Mariangela Mianiti
Non era mai successo che una donna ospite di una casa protetta accettasse di parlare e di farsi fotografare. Non era mai successo che una donna maltrattata per vent’anni dal marito aprisse la scatola del suo dolore per dire pubblicamente: <Io sono viva perchè sono scappata. Io ho ricominciato a vivere perché altre donne mi hanno aiutato. Io ora sono io e non più la vittima di mio marito>.

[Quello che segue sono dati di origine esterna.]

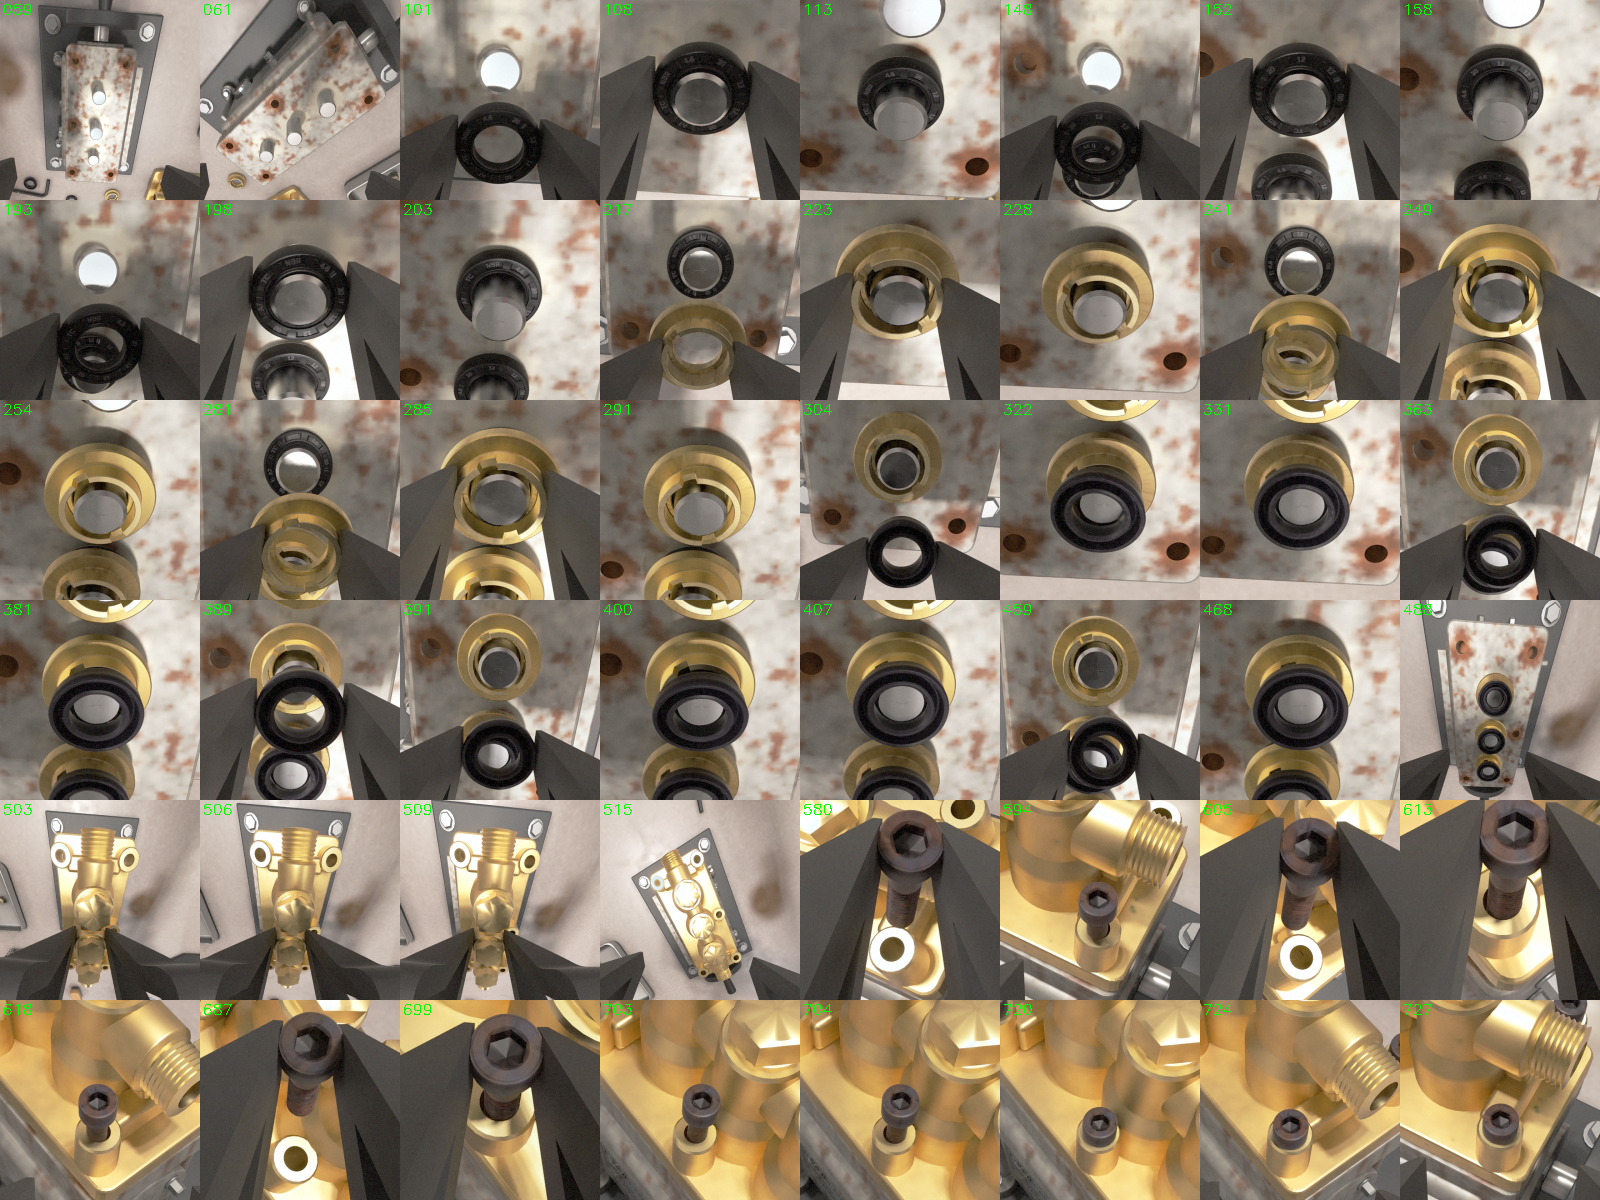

L’appartamento dove ha sede la Casa delle donne maltrattate a Milano (Cadm) è al quarto piano ed è pieno di luce: un rododendro, un ficus, qualche geranio alla finestra, classificatori colorati nelle librerie, un manifesto con belle facce di maschi che dice “I veri uomini non picchiano”, un lungo tavolo bianco per le riunioni e donne, solo donne che entrano, escono e rispondono al telefono. Questa casa che aiuta e protegge le donne in difficoltà è stata la prima del genere in Italia ed è nata nel 1986, quando di violenza in famiglia parlavano in pochi. Ma il problema esisteva, esiste, ed era così capillare e sentito che nel giro di vent’anni i centri di aiuto come questo si sono moltiplicati e ora costituiscono una rete importante che ha ottenuto un numero telefonico unico, l'”Antiviolenza donna”1522. Se ora Rita è davanti a me a raccontare come e perché ha subito quel che ha subito e come se ne è liberata, è perché si è rivolta a uno di questi centri che l’ha accolta, nascosta e mandata lontano, a Milano, dove la Casa delle donne maltrattate l’ha ospitata per un anno in un alloggio protetto, un appartamento dove si rifugiano le mogli con mariti violenti e pericolosi. Il Cadm ha una sede (via Piacenza 14), un numero di telefono (02-55015519) a cui chiamano in media 800 donne l’anno, un sito (www.cadmi.org), gestisce un centro di accoglienza, quattro appartamenti protetti, dà informazioni, assistenza psicologica, offre consulenza legale ed economica, orientamento allo studio e al lavoro, mediazione culturale, promuove progetti di prevenzione nelle scuole sulla violenza sessuale in famiglia.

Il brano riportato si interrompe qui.